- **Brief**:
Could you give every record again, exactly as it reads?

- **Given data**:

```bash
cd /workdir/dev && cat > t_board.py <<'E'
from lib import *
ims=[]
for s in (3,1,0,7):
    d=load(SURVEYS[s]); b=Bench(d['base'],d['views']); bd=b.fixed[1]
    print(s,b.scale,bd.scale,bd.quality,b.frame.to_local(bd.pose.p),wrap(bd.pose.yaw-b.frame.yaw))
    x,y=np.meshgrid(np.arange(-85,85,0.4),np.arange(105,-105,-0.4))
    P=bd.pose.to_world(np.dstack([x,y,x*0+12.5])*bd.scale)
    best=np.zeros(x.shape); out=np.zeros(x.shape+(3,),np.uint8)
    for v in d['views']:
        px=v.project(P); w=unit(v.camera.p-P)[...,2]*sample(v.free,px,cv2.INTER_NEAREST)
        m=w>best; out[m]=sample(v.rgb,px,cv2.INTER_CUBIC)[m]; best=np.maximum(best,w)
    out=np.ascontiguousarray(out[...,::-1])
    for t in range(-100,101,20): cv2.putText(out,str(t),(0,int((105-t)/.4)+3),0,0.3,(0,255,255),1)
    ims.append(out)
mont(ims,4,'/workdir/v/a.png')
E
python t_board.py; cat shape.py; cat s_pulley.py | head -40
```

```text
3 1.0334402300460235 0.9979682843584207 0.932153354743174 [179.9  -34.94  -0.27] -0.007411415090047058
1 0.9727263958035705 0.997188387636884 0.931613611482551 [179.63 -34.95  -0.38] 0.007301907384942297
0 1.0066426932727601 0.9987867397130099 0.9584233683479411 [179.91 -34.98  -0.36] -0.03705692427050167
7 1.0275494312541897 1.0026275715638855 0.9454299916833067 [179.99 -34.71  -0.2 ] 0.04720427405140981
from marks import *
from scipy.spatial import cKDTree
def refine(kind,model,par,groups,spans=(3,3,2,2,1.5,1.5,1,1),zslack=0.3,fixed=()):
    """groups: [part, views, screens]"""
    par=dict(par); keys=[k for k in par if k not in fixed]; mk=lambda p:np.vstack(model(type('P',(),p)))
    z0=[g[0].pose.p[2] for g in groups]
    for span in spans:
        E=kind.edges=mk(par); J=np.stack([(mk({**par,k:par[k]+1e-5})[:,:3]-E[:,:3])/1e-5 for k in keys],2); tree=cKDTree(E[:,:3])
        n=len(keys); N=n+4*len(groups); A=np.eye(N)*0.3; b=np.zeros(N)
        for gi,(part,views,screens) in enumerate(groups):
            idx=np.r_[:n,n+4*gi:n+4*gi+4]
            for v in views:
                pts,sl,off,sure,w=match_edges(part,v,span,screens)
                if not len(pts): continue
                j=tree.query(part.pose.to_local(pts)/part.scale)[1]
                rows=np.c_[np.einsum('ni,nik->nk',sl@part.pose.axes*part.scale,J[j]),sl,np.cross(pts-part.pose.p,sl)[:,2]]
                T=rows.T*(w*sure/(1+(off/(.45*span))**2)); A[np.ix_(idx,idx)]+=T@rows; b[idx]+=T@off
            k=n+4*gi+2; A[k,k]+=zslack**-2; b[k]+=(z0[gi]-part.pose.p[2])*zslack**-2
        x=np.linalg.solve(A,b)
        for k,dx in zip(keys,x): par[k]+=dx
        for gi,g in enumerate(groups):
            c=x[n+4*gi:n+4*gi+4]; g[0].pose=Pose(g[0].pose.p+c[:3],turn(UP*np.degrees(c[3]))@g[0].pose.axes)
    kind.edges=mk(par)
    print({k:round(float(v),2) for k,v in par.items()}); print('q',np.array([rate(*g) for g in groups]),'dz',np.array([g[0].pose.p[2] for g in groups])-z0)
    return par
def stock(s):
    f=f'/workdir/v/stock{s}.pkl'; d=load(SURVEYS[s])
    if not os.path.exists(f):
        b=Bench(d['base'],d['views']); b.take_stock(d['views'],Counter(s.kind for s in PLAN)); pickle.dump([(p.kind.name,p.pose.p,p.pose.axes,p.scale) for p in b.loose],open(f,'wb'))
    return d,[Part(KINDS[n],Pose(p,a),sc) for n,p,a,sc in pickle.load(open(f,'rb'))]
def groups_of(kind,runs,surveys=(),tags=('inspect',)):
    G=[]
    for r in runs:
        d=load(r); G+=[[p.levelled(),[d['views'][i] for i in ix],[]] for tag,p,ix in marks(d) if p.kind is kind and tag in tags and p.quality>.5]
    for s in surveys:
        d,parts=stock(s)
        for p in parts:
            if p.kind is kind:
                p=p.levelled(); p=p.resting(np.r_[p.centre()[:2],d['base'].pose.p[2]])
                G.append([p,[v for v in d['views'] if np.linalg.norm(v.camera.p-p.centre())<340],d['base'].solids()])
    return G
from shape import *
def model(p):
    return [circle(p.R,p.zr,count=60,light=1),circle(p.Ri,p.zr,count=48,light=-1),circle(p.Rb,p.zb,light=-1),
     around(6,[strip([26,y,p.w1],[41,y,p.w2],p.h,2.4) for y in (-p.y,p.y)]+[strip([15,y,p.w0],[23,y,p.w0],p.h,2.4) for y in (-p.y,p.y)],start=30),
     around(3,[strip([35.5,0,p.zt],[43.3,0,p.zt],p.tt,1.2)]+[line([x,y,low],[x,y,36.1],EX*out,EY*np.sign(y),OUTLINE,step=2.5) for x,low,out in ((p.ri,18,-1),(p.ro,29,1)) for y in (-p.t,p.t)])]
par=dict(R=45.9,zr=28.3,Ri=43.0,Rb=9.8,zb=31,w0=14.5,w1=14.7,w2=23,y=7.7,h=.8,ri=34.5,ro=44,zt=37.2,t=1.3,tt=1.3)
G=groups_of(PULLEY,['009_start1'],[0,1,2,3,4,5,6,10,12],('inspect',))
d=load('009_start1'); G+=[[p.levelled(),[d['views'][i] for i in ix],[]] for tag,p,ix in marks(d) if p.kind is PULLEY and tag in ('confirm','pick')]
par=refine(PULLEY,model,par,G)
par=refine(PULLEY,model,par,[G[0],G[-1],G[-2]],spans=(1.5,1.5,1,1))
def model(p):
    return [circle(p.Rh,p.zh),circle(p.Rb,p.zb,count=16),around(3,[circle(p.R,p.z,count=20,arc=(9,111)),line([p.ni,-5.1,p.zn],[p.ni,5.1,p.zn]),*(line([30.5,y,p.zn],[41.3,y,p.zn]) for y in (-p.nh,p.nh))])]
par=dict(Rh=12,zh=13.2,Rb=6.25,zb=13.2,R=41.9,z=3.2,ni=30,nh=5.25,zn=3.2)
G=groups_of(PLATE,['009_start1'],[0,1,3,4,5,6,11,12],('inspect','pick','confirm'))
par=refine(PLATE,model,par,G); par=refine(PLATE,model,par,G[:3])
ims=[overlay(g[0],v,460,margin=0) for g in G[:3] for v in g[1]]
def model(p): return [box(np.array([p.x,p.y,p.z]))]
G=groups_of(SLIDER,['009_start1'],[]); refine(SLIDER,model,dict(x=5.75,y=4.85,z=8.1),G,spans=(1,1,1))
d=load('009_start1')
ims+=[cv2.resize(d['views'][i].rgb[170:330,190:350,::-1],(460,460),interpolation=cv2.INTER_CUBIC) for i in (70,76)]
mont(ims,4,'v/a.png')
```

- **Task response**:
```bash
cd /workdir/dev && cat > t_board.py <<'E'
from lib import *
ims=[]
for s in (3,1,0,7):
    d=load(SURVEYS[s]); b=Bench(d['base'],d['views']); bd=b.fixed[1]
    print(s,b.scale,bd.scale,bd.quality,b.frame.to_local(bd.pose.p),wrap(bd.pose.yaw-b.frame.yaw))
    x,y=np.meshgrid(np.arange(-85,85,0.4),np.arange(105,-105,-0.4))
    P=bd.pose.to_world(np.dstack([x,y,x*0+12.5])*bd.scale)
    best=np.zeros(x.shape); out=np.zeros(x.shape+(3,),np.uint8)
    for v in d['views']:
        px=v.project(P); w=unit(v.camera.p-P)[...,2]*sample(v.free,px,cv2.INTER_NEAREST)
        m=w>best; out[m]=sample(v.rgb,px,cv2.INTER_CUBIC)[m]; best=np.maximum(best,w)
    out=np.ascontiguousarray(out[...,::-1])
    for t in range(-100,101,20): cv2.putText(out,str(t),(0,int((105-t)/.4)+3),0,0.3,(0,255,255),1)
    ims.append(out)
mont(ims,4,'/workdir/v/a.png')
E
python t_board.py; cat shape.py; cat s_pulley.py | head -40
```

```text
3 1.0334402300460235 0.9979682843584207 0.932153354743174 [179.9  -34.94  -0.27] -0.007411415090047058
1 0.9727263958035705 0.997188387636884 0.931613611482551 [179.63 -34.95  -0.38] 0.007301907384942297
0 1.0066426932727601 0.9987867397130099 0.9584233683479411 [179.91 -34.98  -0.36] -0.03705692427050167
7 1.0275494312541897 1.0026275715638855 0.9454299916833067 [179.99 -34.71  -0.2 ] 0.04720427405140981
from marks import *
from scipy.spatial import cKDTree
def refine(kind,model,par,groups,spans=(3,3,2,2,1.5,1.5,1,1),zslack=0.3,fixed=()):
    """groups: [part, views, screens]"""
    par=dict(par); keys=[k for k in par if k not in fixed]; mk=lambda p:np.vstack(model(type('P',(),p)))
    z0=[g[0].pose.p[2] for g in groups]
    for span in spans:
        E=kind.edges=mk(par); J=np.stack([(mk({**par,k:par[k]+1e-5})[:,:3]-E[:,:3])/1e-5 for k in keys],2); tree=cKDTree(E[:,:3])
        n=len(keys); N=n+4*len(groups); A=np.eye(N)*0.3; b=np.zeros(N)
        for gi,(part,views,screens) in enumerate(groups):
            idx=np.r_[:n,n+4*gi:n+4*gi+4]
            for v in views:
                pts,sl,off,sure,w=match_edges(part,v,span,screens)
                if not len(pts): continue
                j=tree.query(part.pose.to_local(pts)/part.scale)[1]
                rows=np.c_[np.einsum('ni,nik->nk',sl@part.pose.axes*part.scale,J[j]),sl,np.cross(pts-part.pose.p,sl)[:,2]]
                T=rows.T*(w*sure/(1+(off/(.45*span))**2)); A[np.ix_(idx,idx)]+=T@rows; b[idx]+=T@off
            k=n+4*gi+2; A[k,k]+=zslack**-2; b[k]+=(z0[gi]-part.pose.p[2])*zslack**-2
        x=np.linalg.solve(A,b)
        for k,dx in zip(keys,x): par[k]+=dx
        for gi,g in enumerate(groups):
            c=x[n+4*gi:n+4*gi+4]; g[0].pose=Pose(g[0].pose.p+c[:3],turn(UP*np.degrees(c[3]))@g[0].pose.axes)
    kind.edges=mk(par)
    print({k:round(float(v),2) for k,v in par.items()}); print('q',np.array([rate(*g) for g in groups]),'dz',np.array([g[0].pose.p[2] for g in groups])-z0)
    return par
def stock(s):
    f=f'/workdir/v/stock{s}.pkl'; d=load(SURVEYS[s])
    if not os.path.exists(f):
        b=Bench(d['base'],d['views']); b.take_stock(d['views'],Counter(s.kind for s in PLAN)); pickle.dump([(p.kind.name,p.pose.p,p.pose.axes,p.scale) for p in b.loose],open(f,'wb'))
    return d,[Part(KINDS[n],Pose(p,a),sc) for n,p,a,sc in pickle.load(open(f,'rb'))]
def groups_of(kind,runs,surveys=(),tags=('inspect',)):
    G=[]
    for r in runs:
        d=load(r); G+=[[p.levelled(),[d['views'][i] for i in ix],[]] for tag,p,ix in marks(d) if p.kind is kind and tag in tags and p.quality>.5]
    for s in surveys:
        d,parts=stock(s)
        for p in parts:
            if p.kind is kind:
                p=p.levelled(); p=p.resting(np.r_[p.centre()[:2],d['base'].pose.p[2]])
                G.append([p,[v for v in d['views'] if np.linalg.norm(v.camera.p-p.centre())<340],d['base'].solids()])
    return G
from shape import *
def model(p):
    return [circle(p.R,p.zr,count=60,light=1),circle(p.Ri,p.zr,count=48,light=-1),circle(p.Rb,p.zb,light=-1),
     around(6,[strip([26,y,p.w1],[41,y,p.w2],p.h,2.4) for y in (-p.y,p.y)]+[strip([15,y,p.w0],[23,y,p.w0],p.h,2.4) for y in (-p.y,p.y)],start=30),
     around(3,[strip([35.5,0,p.zt],[43.3,0,p.zt],p.tt,1.2)]+[line([x,y,low],[x,y,36.1],EX*out,EY*np.sign(y),OUTLINE,step=2.5) for x,low,out in ((p.ri,18,-1),(p.ro,29,1)) for y in (-p.t,p.t)])]
par=dict(R=45.9,zr=28.3,Ri=43.0,Rb=9.8,zb=31,w0=14.5,w1=14.7,w2=23,y=7.7,h=.8,ri=34.5,ro=44,zt=37.2,t=1.3,tt=1.3)
G=groups_of(PULLEY,['009_start1'],[0,1,2,3,4,5,6,10,12],('inspect',))
d=load('009_start1'); G+=[[p.levelled(),[d['views'][i] for i in ix],[]] for tag,p,ix in marks(d) if p.kind is PULLEY and tag in ('confirm','pick')]
par=refine(PULLEY,model,par,G)
par=refine(PULLEY,model,par,[G[0],G[-1],G[-2]],spans=(1.5,1.5,1,1))
def model(p):
    return [circle(p.Rh,p.zh),circle(p.Rb,p.zb,count=16),around(3,[circle(p.R,p.z,count=20,arc=(9,111)),line([p.ni,-5.1,p.zn],[p.ni,5.1,p.zn]),*(line([30.5,y,p.zn],[41.3,y,p.zn]) for y in (-p.nh,p.nh))])]
par=dict(Rh=12,zh=13.2,Rb=6.25,zb=13.2,R=41.9,z=3.2,ni=30,nh=5.25,zn=3.2)
G=groups_of(PLATE,['009_start1'],[0,1,3,4,5,6,11,12],('inspect','pick','confirm'))
par=refine(PLATE,model,par,G); par=refine(PLATE,model,par,G[:3])
ims=[overlay(g[0],v,460,margin=0) for g in G[:3] for v in g[1]]
def model(p): return [box(np.array([p.x,p.y,p.z]))]
G=groups_of(SLIDER,['009_start1'],[]); refine(SLIDER,model,dict(x=5.75,y=4.85,z=8.1),G,spans=(1,1,1))
d=load('009_start1')
ims+=[cv2.resize(d['views'][i].rgb[170:330,190:350,::-1],(460,460),interpolation=cv2.INTER_CUBIC) for i in (70,76)]
mont(ims,4,'v/a.png')
```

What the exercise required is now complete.